Friday, September 5, 2008

Beauty and wonder in the ritual of making


What drives us as artists and makers to do what we do? The repetitive actions and technical processes that I as a weaver understand as necessary to my creation of art may seem to some as mind-numbing, tedious, and even unnecessary. After a particularly labor-intensive day, I sometimes question my methods: why do I spend hours guiding hundreds of threads individually through my loom when I could just buy a piece of cloth? This care, this attention to the single units that are eventually swallowed into the entirety of the work, what purpose does it serve? Like many artists, part of it is related to compulsion: the performance and ritual of making a sculptural raw material like cloth feels as natural and necessary as breathing, it's something I must do to feel like myself. After reading Weschler's Mr. Wilson's Cabinet of Wonder, I found that there was one particular story that I kept returning to, and I realized that it spoke to me on this very level of artistic obsession. It's about a man named Hagop Sandaldijan, a sculptor who carved his work not out of blocks of marble but individual strands of human hair. In the book, Sandaldijan's son describes his process:
'He would wait until late at night,' Levon said, 'when we kids were in bed and the rumble from the nearby highways had subsided. Then he would hunch over his microscope and time his applications between heartbeats-- he was working at such an infinitesimal scale that he could recognize the stirings of his own pulse in the shudder of the instruments he was using.'
The act itself is a work of art, a ritualistic performance only for the maker: but what does it satisfy? I imagine this sculptor hunched intensely at his microscope, barely breathing, knowing the only evidence of his toil will be tiny marks in a strand of hair. Underlying this process is the search for an innermost essence or truth: that which might be seen through a microscope, between the pulse of one's own heart. In the irrationality of his work we catch a glimpse of living poetry, a testiment to purity and the human capacity for goodness, beauty beyond what words can articulate. This is the gift we are given as artists, makers, human beings. As I sit at my loom and pass lines of thread back and forth, trapping the evidence of my labor one strand at a time, I understand why Sandaldijan must perform his quiet ritual. In the rythm of my own hands, my breathing, and the soft rising and falling in this machine I conduct: I realize that I too am aware of my heartbeat.




1 comment:

Aaron McIntosh said...

Eloquently put thoughts into words, Andrea! I was also particulary drawn to the "hair sculptor" artist in Weschler's book. Talk about dedication to one's craft. This guy takes that cake!

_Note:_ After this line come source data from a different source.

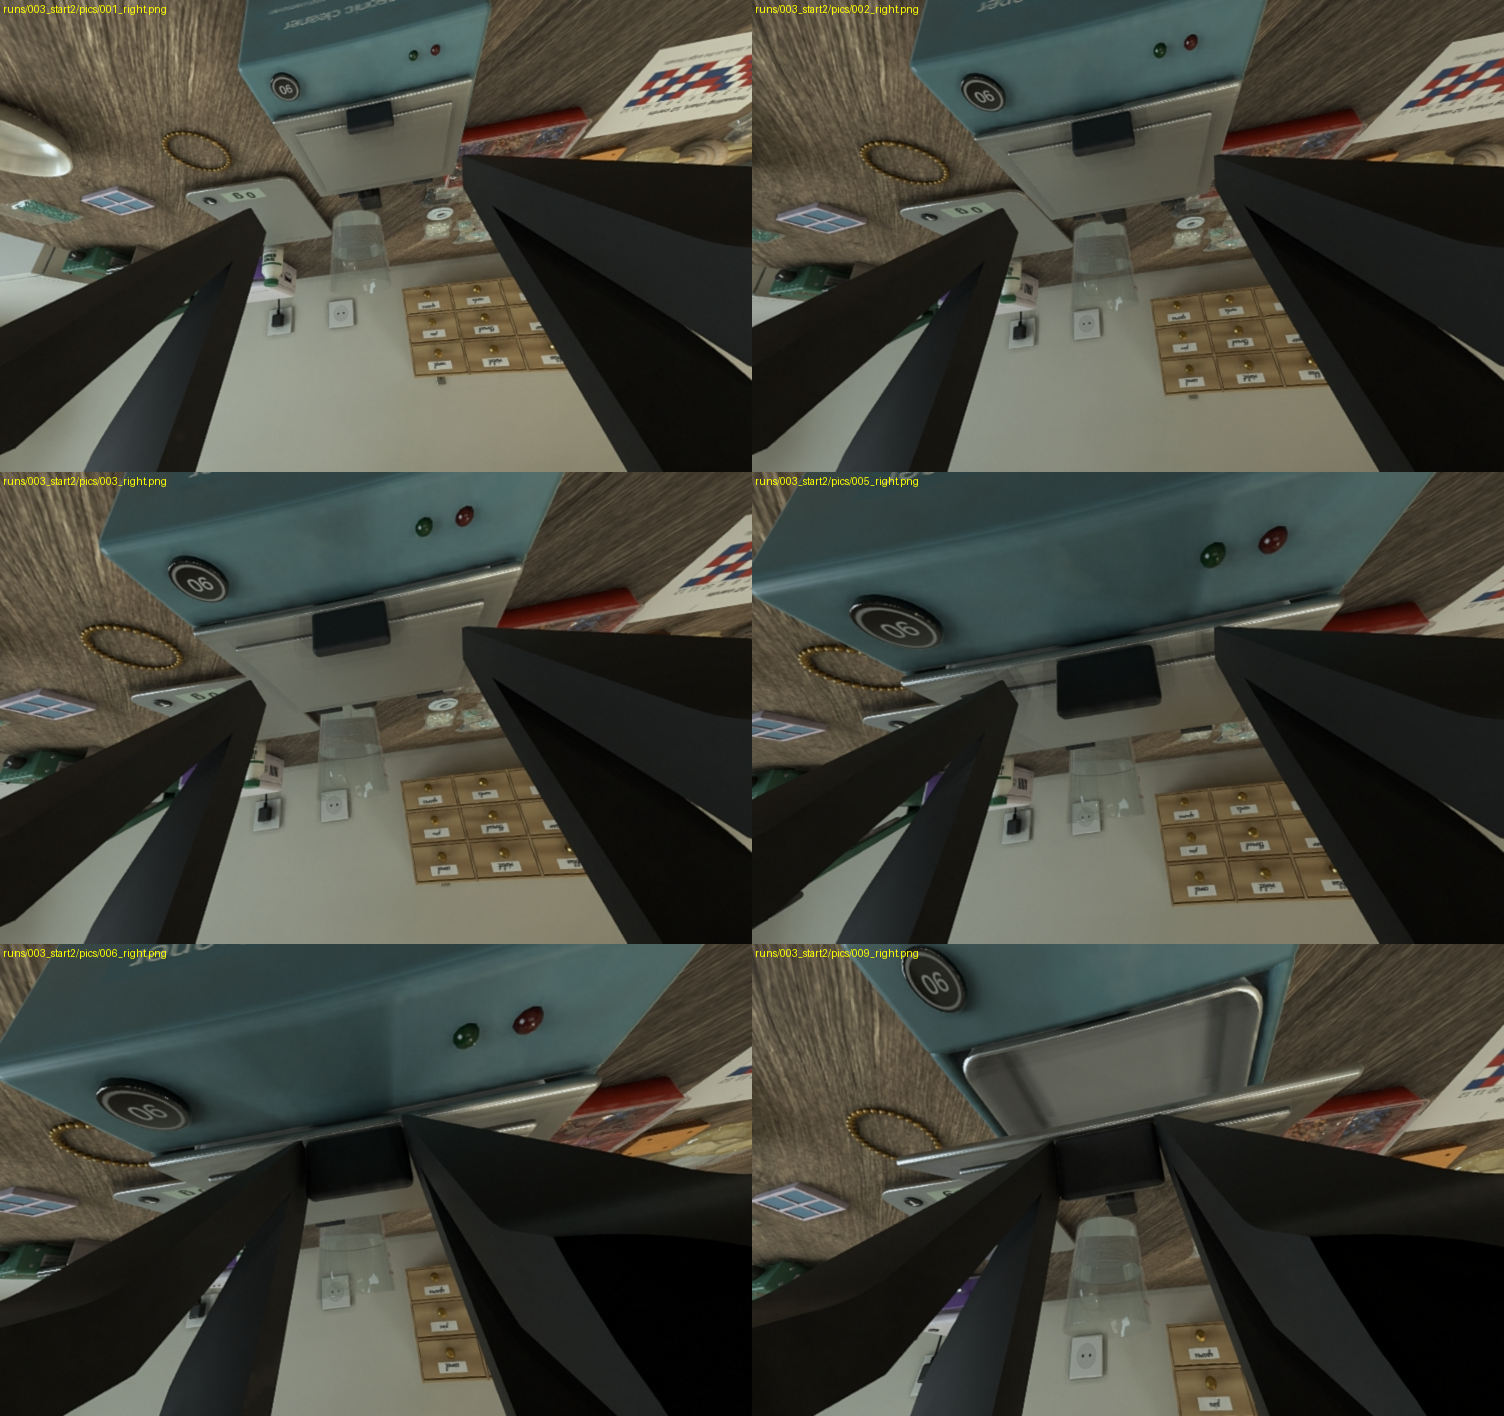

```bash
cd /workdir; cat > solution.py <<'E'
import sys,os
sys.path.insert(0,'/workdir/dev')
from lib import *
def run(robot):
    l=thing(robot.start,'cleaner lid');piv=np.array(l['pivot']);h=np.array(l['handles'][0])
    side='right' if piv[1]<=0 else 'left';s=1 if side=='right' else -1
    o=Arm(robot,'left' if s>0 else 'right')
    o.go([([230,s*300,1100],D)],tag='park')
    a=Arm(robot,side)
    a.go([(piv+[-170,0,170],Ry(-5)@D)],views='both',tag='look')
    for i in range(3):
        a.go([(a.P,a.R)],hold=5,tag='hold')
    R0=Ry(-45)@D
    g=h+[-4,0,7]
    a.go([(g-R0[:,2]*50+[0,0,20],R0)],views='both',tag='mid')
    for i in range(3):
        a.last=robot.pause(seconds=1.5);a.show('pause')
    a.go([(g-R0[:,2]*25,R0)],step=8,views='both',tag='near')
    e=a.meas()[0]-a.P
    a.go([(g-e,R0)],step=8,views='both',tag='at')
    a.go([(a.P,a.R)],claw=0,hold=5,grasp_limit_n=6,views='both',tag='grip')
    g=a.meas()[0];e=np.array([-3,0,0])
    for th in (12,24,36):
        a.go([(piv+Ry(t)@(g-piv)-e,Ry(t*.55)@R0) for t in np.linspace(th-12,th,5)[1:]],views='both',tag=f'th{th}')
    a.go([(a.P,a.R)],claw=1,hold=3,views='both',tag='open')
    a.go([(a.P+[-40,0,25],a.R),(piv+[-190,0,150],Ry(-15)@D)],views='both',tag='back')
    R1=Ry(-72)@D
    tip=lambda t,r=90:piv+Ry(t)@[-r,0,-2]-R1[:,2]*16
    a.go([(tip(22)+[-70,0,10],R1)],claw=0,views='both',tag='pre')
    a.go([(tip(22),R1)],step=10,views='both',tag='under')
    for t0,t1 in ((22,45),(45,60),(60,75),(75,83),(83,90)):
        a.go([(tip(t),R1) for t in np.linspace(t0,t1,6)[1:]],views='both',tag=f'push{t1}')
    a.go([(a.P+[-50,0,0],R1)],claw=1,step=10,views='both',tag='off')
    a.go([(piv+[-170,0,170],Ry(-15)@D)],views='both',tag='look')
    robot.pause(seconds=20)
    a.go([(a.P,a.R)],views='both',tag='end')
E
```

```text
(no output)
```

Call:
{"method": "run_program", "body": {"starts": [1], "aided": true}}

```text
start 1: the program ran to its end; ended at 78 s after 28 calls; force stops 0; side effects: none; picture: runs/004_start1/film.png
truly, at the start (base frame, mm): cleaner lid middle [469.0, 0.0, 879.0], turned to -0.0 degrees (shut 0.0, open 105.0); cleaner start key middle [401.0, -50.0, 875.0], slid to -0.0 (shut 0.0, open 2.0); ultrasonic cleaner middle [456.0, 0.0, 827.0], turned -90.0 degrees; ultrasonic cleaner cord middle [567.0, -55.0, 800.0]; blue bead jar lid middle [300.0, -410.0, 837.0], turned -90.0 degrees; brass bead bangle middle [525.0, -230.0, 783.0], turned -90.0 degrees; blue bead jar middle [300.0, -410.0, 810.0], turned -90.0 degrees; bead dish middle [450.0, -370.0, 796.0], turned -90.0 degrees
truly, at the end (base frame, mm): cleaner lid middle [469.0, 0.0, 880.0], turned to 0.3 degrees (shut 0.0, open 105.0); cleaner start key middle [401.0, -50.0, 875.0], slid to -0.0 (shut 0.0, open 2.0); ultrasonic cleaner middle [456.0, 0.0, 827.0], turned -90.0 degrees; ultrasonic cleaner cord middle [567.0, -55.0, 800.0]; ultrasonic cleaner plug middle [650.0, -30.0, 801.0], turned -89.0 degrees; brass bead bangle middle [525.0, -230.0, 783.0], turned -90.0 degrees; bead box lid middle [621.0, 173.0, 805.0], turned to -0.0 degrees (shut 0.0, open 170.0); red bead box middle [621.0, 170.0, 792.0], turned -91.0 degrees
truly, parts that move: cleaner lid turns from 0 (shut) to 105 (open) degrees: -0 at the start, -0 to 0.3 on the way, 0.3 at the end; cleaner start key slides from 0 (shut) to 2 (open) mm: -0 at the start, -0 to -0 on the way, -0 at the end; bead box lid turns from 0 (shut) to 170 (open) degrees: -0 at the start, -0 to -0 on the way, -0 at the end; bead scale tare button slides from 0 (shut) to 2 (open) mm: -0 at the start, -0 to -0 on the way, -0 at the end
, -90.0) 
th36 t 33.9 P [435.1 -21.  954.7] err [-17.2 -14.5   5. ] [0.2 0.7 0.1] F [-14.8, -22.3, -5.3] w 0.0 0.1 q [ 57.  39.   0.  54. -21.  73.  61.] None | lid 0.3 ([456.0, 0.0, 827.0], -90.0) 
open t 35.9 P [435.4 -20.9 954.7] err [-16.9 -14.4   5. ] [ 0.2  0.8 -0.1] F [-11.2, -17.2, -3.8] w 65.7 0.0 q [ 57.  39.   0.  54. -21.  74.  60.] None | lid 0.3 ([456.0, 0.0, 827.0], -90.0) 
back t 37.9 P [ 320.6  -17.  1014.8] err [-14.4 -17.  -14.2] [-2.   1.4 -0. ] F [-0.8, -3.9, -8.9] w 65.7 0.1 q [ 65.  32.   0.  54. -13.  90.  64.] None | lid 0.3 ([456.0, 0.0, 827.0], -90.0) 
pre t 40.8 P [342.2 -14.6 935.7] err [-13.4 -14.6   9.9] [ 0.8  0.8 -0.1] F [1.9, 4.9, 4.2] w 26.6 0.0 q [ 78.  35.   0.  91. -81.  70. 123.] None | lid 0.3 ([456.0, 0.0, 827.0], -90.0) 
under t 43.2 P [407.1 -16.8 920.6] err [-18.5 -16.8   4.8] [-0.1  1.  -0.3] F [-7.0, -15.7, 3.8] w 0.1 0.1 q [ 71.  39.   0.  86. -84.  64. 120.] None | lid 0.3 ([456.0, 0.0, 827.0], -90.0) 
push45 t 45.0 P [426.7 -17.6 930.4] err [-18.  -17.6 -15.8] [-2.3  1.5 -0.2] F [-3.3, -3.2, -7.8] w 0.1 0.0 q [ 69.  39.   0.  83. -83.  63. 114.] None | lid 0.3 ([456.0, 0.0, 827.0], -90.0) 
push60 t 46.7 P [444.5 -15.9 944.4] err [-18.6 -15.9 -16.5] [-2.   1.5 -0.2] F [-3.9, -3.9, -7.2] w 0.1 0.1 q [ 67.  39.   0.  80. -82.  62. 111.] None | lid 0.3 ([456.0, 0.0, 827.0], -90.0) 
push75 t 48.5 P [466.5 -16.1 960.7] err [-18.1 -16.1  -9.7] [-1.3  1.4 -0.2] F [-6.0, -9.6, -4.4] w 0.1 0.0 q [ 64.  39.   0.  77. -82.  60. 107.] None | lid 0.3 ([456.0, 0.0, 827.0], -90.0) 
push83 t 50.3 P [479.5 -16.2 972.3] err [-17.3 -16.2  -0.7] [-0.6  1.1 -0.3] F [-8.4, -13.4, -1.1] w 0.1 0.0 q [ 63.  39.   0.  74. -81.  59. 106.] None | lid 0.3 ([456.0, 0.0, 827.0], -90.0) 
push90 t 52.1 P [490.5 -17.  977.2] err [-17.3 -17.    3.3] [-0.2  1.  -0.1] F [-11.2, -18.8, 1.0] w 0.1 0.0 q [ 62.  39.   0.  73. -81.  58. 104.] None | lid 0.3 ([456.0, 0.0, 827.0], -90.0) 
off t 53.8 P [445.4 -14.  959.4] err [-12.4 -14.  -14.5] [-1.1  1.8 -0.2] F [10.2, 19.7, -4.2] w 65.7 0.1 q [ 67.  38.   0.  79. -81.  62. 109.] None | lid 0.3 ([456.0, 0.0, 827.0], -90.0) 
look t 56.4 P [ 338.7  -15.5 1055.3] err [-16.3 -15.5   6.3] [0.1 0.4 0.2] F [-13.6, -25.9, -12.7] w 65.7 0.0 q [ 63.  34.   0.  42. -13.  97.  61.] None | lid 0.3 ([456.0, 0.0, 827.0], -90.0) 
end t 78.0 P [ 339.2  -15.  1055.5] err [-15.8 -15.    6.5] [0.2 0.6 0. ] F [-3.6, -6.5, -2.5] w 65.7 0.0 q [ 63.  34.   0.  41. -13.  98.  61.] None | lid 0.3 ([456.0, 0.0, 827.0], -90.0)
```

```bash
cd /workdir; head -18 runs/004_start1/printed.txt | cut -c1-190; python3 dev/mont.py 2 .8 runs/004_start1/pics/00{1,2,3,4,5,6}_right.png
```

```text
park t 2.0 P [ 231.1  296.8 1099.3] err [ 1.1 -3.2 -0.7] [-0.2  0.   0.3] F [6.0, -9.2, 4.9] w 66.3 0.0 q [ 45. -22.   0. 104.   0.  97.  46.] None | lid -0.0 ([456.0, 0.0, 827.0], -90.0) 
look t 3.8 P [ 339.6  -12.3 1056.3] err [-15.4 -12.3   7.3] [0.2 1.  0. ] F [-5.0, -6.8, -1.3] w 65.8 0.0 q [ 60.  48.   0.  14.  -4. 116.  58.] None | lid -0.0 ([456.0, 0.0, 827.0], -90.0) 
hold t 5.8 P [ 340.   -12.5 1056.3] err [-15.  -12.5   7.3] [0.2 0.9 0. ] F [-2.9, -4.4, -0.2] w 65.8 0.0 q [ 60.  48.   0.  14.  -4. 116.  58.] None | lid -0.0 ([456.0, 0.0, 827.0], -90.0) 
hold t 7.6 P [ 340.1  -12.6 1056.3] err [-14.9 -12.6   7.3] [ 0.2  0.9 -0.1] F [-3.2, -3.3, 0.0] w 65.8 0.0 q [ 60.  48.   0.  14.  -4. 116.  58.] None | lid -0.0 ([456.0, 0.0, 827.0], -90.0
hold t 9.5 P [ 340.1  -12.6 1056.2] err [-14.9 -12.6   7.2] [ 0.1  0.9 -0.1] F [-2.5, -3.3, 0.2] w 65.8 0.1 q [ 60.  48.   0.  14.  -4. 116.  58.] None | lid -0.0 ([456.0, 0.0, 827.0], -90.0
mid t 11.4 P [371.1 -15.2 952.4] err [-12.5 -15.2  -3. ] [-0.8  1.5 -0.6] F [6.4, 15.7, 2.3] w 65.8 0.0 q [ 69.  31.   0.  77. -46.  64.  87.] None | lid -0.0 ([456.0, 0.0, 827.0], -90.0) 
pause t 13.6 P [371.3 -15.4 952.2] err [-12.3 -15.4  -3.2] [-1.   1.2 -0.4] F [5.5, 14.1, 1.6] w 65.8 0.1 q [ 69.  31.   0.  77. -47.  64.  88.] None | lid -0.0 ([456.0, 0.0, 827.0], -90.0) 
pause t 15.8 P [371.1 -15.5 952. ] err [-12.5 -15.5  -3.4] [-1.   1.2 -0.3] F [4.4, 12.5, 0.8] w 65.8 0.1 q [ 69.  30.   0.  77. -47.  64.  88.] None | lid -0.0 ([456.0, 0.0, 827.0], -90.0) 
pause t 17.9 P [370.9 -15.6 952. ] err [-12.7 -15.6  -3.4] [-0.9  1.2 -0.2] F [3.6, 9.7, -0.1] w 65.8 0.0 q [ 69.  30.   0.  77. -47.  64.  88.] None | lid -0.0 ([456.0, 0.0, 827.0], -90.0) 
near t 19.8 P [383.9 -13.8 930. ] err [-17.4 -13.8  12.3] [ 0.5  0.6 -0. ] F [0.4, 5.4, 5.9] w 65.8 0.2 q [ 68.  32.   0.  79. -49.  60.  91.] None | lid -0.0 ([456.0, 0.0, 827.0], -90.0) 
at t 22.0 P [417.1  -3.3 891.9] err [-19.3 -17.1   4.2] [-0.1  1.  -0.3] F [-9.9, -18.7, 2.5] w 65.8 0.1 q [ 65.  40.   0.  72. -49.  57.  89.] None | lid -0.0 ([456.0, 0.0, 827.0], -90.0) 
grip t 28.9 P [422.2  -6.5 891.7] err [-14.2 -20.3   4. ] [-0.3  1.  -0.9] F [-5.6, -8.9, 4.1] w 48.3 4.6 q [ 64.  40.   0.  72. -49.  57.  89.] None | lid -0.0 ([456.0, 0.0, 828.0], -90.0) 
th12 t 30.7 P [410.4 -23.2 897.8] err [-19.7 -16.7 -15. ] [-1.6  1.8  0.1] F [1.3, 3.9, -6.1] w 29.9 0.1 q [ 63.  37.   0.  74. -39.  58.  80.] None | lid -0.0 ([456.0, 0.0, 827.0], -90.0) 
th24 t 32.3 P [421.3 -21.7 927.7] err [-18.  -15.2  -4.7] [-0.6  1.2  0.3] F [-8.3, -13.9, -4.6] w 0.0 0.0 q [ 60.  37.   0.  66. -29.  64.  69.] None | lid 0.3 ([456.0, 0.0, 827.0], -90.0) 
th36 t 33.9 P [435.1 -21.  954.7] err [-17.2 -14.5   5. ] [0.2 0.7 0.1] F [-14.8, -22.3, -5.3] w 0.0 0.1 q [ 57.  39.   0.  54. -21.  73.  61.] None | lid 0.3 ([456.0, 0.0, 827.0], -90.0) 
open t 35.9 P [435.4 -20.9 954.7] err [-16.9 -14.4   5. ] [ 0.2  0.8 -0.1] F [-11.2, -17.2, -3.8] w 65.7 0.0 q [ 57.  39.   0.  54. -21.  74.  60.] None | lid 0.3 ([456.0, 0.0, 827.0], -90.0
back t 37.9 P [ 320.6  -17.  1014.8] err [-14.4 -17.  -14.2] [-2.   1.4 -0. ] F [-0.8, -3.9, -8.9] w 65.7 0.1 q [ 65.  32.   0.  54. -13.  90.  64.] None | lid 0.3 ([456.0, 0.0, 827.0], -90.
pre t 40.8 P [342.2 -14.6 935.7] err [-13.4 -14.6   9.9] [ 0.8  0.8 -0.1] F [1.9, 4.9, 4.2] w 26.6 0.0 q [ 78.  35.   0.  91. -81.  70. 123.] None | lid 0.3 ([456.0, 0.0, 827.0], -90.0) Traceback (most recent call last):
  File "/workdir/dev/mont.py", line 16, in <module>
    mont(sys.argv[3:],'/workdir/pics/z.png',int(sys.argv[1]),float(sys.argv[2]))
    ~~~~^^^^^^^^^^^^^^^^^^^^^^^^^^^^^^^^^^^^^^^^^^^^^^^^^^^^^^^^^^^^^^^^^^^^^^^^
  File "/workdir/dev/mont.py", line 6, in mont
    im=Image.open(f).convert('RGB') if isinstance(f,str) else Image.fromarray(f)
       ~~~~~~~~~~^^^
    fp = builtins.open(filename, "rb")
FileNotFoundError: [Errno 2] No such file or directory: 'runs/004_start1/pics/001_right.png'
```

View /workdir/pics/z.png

I do want to point out though, that you make a moral judgement here:

"In the irrationality of his work we catch a glimpse of living poetry, a testiment to purity and the human capacity for goodness, beauty beyond what words can articulate."

Certainly, we can admire the skilled artist's hands as creating beautiful objects/ideas, and that there is a beauty in the actual use of the hands. But to assume that the maker, their hands and their objects are "pure" and indicative of "human goodness" are your personal constructions of humanity. In this sense, Sandaldijan's craft is more romanticized and "folk-ified" than given equity as fine art practice, which is a modernist notion, and a way in which folk artists were ghettoized and made separate from the art world.

Do all the trappings of our art education and refinement as critical thinkers make us any less "pure" as artists? If art could be "pure" what would it look like and who would make it?...Something to ponder.